这话若是别人说,没有半点问题,可杜士仪却清楚仆固怀恩不是这样假客气的性子,心里不禁有些奇怪。他突然若有所思地瞧了一眼门前的几个亲兵。见他们有的心虚别开目光不敢和自己对视,有的则是面露强笑,他在沉吟片刻后便微微笑道:“我找你本是为了安北牙帐城的事,不过并不紧急,晚间你到牙帐来,我与你详谈。最近有不少小部族来投安北牙帐,奇骏正在安置他们,我正打算去看看,只是顺道经过你这里,于是过来看看。没什么别的事,你自去忙吧。”
仆固怀恩没想到杜士仪主动改口,一直等到杜士仪离开,都仍然有些茫然。
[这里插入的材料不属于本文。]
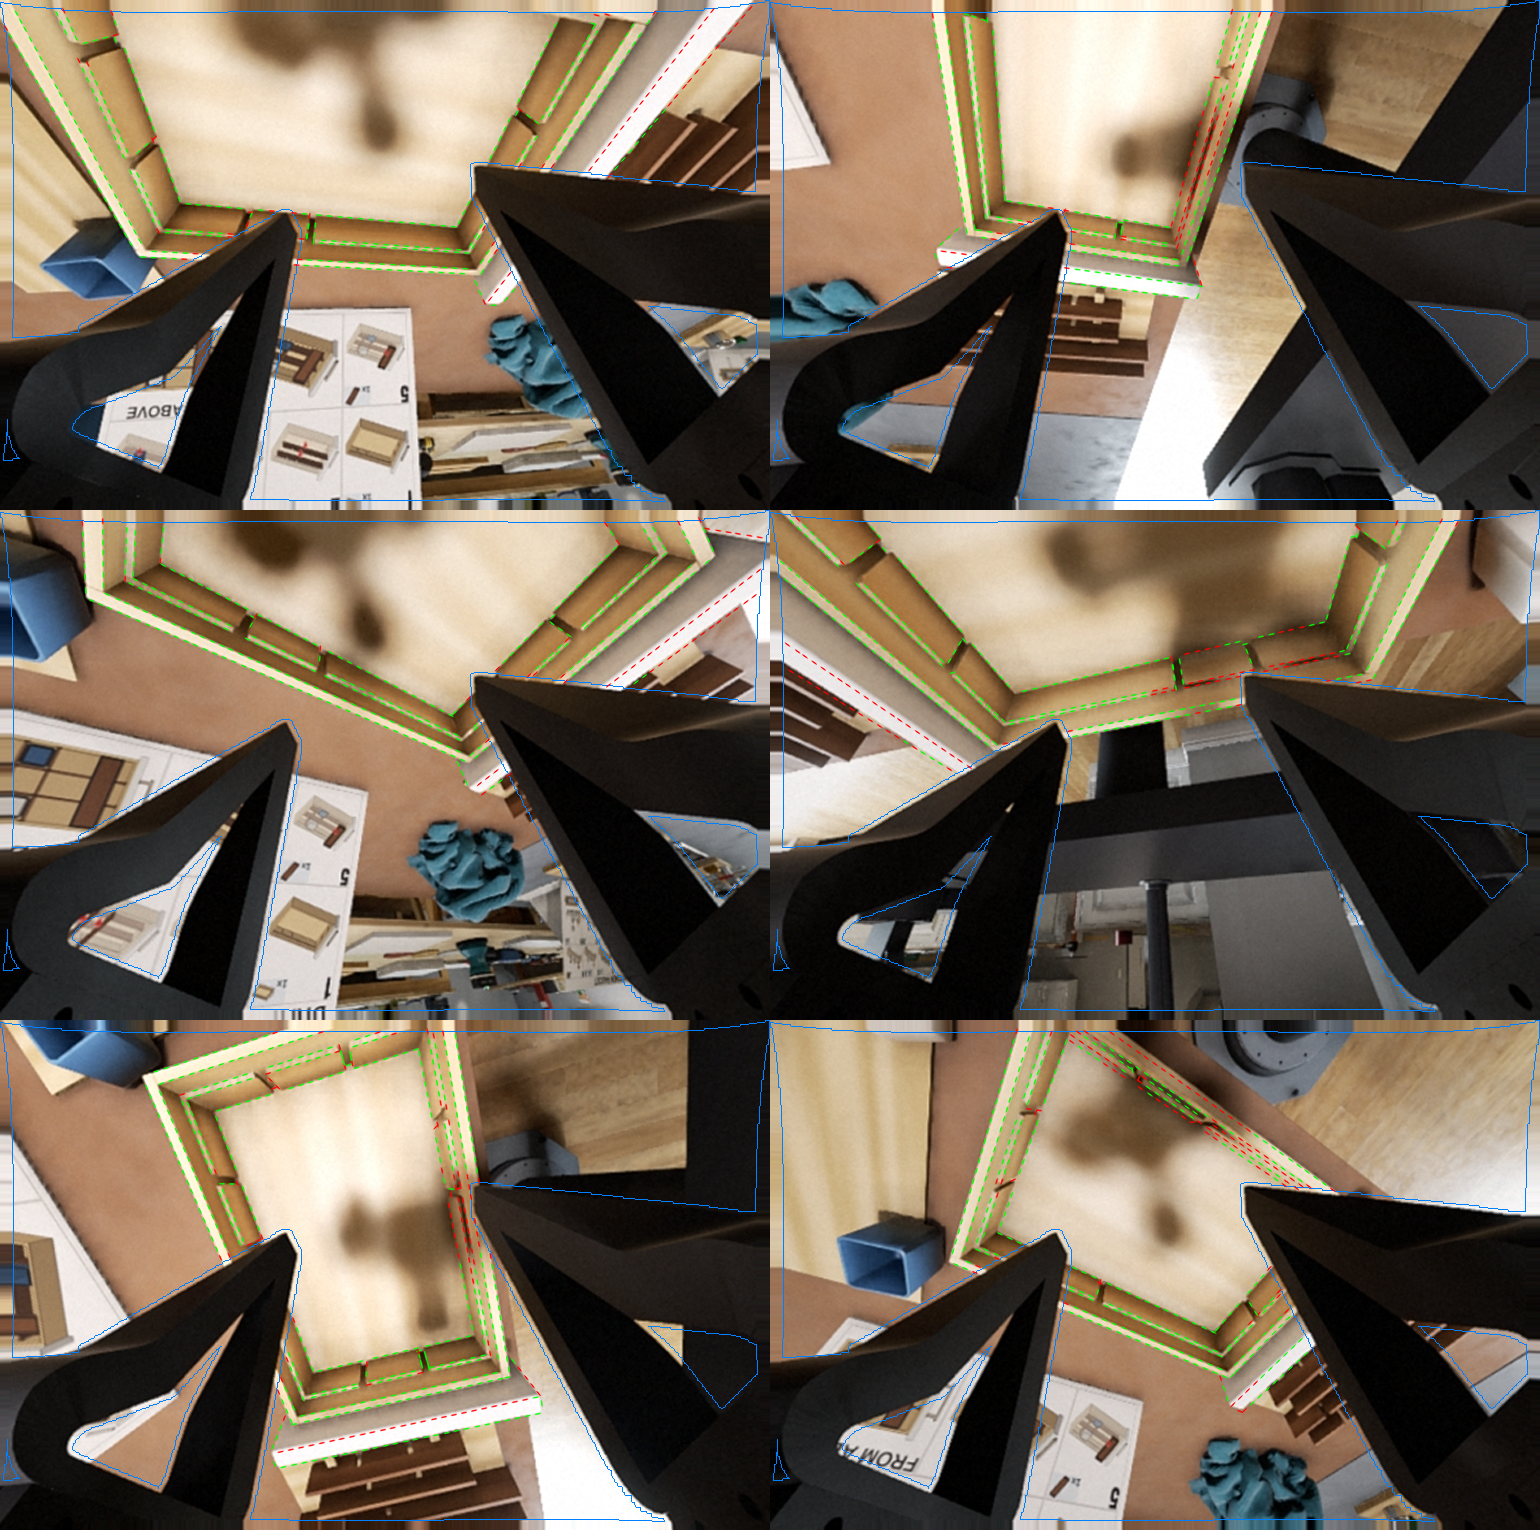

等到他有些失魂落魄地回到大帐,乙李啜拔刚刚也听到了外头的所有对答,想了想便开口说道:“不管如何,至少这一关是过去了。你可千万别太老实,自己去把此事招认出来。我也不便多留,托你之事,你打探打探就行了。你如今是安北大都护府的重将,不仅仅是我的儿子,不要太勉强了。有朝一日若是我父子不幸沙场对决,那也是时也命也,不能怪别人。”
虎牙陪着杜士仪离开仆固怀恩大帐,走了一箭之地他就忍不住轻声问道:“大帅,仆固将军分明是有事瞒着,为何……”
“每个人都有秘密,无需过分紧盯。”杜士仪微微一笑,毫不在意地说道,“更何况,怀恩是我亲手提拔起来的,多年几乎都在我身边,我很了解他这个人。你越是不问,他越是憋不住,到时候说不定会主动说出来。如果为了一点小事就硬是深究,岂非坏了我和他之间多年建立起来的信任?”
尽管杜士仪这话只是对左右牙兵说的,可人人都觉得入情入理,虎牙自也无话。可是,虎牙统管牙兵,负责护持杜士仪的安全,自然绝对不会有半点麻痹大意。就在这天晚上,他便得知了有形迹可疑之人悄悄与仆固怀恩相见之事,而且,那人身形极似乙李啜拔。他这个人除却步战马战尽皆骁勇,还有一个习惯是当初在固安公主身边,协助张耀统管狼卫时养成的,那就是多疑。他心里不禁存下了一个大疙瘩,思来想去,便索性亲自前往牙帐。
他刚到牙帐之外,一个牙兵便快步迎了上来,却是轻声说道:“是仆固将军来见大帅。”
虎牙知道杜士仪之前那个说法不过是借口,如今仆固怀恩竟是如约而来,他不禁心底犯嘀咕,随即就打了个手势示意那牙兵不用多说,竟是亲自上得前去,在牙帐大门口把守。身后,隐隐约约的说话声渐次传来,听着听着,他便不禁眉头一挑,继而就渐渐舒展了开来。
“你是说,今天来见你的,是你父亲?”
对于仆固怀恩的坦白,杜士仪并没有太多意外;可对于其坦白的这个人,他却有些意外。可再细细一想,葛逻禄俟斤聂赫留致力于推进左厢右厢的统合,同时在已经日暮西山的突骑施身上咬下一块肉来,没工夫顾及安北牙帐城;回纥如今是有心无力;阿布思在他的笼络政策下,纵有异心,也会稍稍按捺一下;反倒是当初和他关系最密切,多年来也受惠不少的仆固部之主乙李啜拔,会生出某种进退两难的情绪来。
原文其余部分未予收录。